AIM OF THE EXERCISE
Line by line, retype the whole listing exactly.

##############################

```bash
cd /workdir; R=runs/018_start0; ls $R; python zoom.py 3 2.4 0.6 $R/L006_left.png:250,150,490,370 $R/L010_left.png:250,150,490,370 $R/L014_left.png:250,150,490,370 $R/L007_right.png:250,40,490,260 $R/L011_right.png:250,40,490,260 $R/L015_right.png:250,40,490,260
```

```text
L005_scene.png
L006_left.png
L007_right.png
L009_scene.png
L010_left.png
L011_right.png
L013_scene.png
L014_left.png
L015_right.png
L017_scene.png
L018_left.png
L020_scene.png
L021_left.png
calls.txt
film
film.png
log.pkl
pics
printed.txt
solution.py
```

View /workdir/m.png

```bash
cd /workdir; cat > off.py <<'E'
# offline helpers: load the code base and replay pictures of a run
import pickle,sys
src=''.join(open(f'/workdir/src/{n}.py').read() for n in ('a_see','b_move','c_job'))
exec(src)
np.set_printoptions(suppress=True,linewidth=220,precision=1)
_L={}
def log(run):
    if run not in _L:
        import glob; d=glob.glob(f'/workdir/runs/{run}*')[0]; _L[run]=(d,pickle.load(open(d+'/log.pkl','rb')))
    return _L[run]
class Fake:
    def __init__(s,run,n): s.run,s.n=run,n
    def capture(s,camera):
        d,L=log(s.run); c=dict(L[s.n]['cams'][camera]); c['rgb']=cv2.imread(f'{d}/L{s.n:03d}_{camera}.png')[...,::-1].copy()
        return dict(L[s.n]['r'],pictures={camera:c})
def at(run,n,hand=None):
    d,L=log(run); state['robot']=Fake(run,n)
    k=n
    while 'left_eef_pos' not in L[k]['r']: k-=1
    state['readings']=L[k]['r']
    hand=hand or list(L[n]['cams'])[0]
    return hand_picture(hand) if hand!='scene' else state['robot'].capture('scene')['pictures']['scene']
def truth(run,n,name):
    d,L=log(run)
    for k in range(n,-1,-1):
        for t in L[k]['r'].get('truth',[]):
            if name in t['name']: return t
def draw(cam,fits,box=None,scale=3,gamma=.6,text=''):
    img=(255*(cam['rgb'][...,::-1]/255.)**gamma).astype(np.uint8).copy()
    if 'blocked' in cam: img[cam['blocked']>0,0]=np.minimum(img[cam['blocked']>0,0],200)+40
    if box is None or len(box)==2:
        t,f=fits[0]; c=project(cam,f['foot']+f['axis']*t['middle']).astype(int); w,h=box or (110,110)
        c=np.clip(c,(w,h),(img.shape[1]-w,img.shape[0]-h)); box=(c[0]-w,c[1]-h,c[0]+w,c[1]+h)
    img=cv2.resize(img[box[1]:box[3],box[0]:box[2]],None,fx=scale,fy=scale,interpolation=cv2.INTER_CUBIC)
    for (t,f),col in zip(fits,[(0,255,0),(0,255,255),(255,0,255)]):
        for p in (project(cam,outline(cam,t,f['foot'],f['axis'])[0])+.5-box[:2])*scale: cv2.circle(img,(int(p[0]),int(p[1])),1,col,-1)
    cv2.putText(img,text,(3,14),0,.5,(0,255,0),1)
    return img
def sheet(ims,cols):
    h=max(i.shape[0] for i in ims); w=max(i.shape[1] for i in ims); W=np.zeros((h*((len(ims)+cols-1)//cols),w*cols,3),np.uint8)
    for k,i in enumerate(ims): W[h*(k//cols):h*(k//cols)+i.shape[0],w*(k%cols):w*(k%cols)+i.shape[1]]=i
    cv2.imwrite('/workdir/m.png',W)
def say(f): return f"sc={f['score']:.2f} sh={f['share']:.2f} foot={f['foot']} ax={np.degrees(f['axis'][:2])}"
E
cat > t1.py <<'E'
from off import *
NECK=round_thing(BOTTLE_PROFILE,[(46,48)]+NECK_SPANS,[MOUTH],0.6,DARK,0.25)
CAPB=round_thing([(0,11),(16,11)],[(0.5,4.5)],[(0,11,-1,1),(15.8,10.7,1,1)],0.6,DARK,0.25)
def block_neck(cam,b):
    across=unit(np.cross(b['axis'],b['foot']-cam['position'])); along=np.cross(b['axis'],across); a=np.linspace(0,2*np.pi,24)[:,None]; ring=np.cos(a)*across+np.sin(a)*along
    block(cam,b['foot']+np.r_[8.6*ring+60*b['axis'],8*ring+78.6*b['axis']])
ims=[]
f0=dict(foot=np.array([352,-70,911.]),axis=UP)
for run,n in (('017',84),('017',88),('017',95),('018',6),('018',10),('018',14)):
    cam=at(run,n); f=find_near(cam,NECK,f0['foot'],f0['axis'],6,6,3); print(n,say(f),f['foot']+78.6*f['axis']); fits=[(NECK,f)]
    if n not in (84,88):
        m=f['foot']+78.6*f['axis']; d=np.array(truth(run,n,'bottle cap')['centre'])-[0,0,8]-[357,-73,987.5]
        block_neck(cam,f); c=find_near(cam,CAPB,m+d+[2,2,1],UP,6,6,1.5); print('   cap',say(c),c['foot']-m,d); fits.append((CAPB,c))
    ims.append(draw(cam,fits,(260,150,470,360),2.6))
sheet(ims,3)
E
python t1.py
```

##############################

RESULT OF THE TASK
```bash
cd /workdir; R=runs/018_start0; ls $R; python zoom.py 3 2.4 0.6 $R/L006_left.png:250,150,490,370 $R/L010_left.png:250,150,490,370 $R/L014_left.png:250,150,490,370 $R/L007_right.png:250,40,490,260 $R/L011_right.png:250,40,490,260 $R/L015_right.png:250,40,490,260
```

```text
L005_scene.png
L006_left.png
L007_right.png
L009_scene.png
L010_left.png
L011_right.png
L013_scene.png
L014_left.png
L015_right.png
L017_scene.png
L018_left.png
L020_scene.png
L021_left.png
calls.txt
film
film.png
log.pkl
pics
printed.txt
solution.py
```

View /workdir/m.png

```bash
cd /workdir; cat > off.py <<'E'
# offline helpers: load the code base and replay pictures of a run
import pickle,sys
src=''.join(open(f'/workdir/src/{n}.py').read() for n in ('a_see','b_move','c_job'))
exec(src)
np.set_printoptions(suppress=True,linewidth=220,precision=1)
_L={}
def log(run):
    if run not in _L:
        import glob; d=glob.glob(f'/workdir/runs/{run}*')[0]; _L[run]=(d,pickle.load(open(d+'/log.pkl','rb')))
    return _L[run]
class Fake:
    def __init__(s,run,n): s.run,s.n=run,n
    def capture(s,camera):
        d,L=log(s.run); c=dict(L[s.n]['cams'][camera]); c['rgb']=cv2.imread(f'{d}/L{s.n:03d}_{camera}.png')[...,::-1].copy()
        return dict(L[s.n]['r'],pictures={camera:c})
def at(run,n,hand=None):
    d,L=log(run); state['robot']=Fake(run,n)
    k=n
    while 'left_eef_pos' not in L[k]['r']: k-=1
    state['readings']=L[k]['r']
    hand=hand or list(L[n]['cams'])[0]
    return hand_picture(hand) if hand!='scene' else state['robot'].capture('scene')['pictures']['scene']
def truth(run,n,name):
    d,L=log(run)
    for k in range(n,-1,-1):
        for t in L[k]['r'].get('truth',[]):
            if name in t['name']: return t
def draw(cam,fits,box=None,scale=3,gamma=.6,text=''):
    img=(255*(cam['rgb'][...,::-1]/255.)**gamma).astype(np.uint8).copy()
    if 'blocked' in cam: img[cam['blocked']>0,0]=np.minimum(img[cam['blocked']>0,0],200)+40
    if box is None or len(box)==2:
        t,f=fits[0]; c=project(cam,f['foot']+f['axis']*t['middle']).astype(int); w,h=box or (110,110)
        c=np.clip(c,(w,h),(img.shape[1]-w,img.shape[0]-h)); box=(c[0]-w,c[1]-h,c[0]+w,c[1]+h)
    img=cv2.resize(img[box[1]:box[3],box[0]:box[2]],None,fx=scale,fy=scale,interpolation=cv2.INTER_CUBIC)
    for (t,f),col in zip(fits,[(0,255,0),(0,255,255),(255,0,255)]):
        for p in (project(cam,outline(cam,t,f['foot'],f['axis'])[0])+.5-box[:2])*scale: cv2.circle(img,(int(p[0]),int(p[1])),1,col,-1)
    cv2.putText(img,text,(3,14),0,.5,(0,255,0),1)
    return img
def sheet(ims,cols):
    h=max(i.shape[0] for i in ims); w=max(i.shape[1] for i in ims); W=np.zeros((h*((len(ims)+cols-1)//cols),w*cols,3),np.uint8)
    for k,i in enumerate(ims): W[h*(k//cols):h*(k//cols)+i.shape[0],w*(k%cols):w*(k%cols)+i.shape[1]]=i
    cv2.imwrite('/workdir/m.png',W)
def say(f): return f"sc={f['score']:.2f} sh={f['share']:.2f} foot={f['foot']} ax={np.degrees(f['axis'][:2])}"
E
cat > t1.py <<'E'
from off import *
NECK=round_thing(BOTTLE_PROFILE,[(46,48)]+NECK_SPANS,[MOUTH],0.6,DARK,0.25)
CAPB=round_thing([(0,11),(16,11)],[(0.5,4.5)],[(0,11,-1,1),(15.8,10.7,1,1)],0.6,DARK,0.25)
def block_neck(cam,b):
    across=unit(np.cross(b['axis'],b['foot']-cam['position'])); along=np.cross(b['axis'],across); a=np.linspace(0,2*np.pi,24)[:,None]; ring=np.cos(a)*across+np.sin(a)*along
    block(cam,b['foot']+np.r_[8.6*ring+60*b['axis'],8*ring+78.6*b['axis']])
ims=[]
f0=dict(foot=np.array([352,-70,911.]),axis=UP)
for run,n in (('017',84),('017',88),('017',95),('018',6),('018',10),('018',14)):
    cam=at(run,n); f=find_near(cam,NECK,f0['foot'],f0['axis'],6,6,3); print(n,say(f),f['foot']+78.6*f['axis']); fits=[(NECK,f)]
    if n not in (84,88):
        m=f['foot']+78.6*f['axis']; d=np.array(truth(run,n,'bottle cap')['centre'])-[0,0,8]-[357,-73,987.5]
        block_neck(cam,f); c=find_near(cam,CAPB,m+d+[2,2,1],UP,6,6,1.5); print('   cap',say(c),c['foot']-m,d); fits.append((CAPB,c))
    ims.append(draw(cam,fits,(260,150,470,360),2.6))
sheet(ims,3)
E
python t1.py
```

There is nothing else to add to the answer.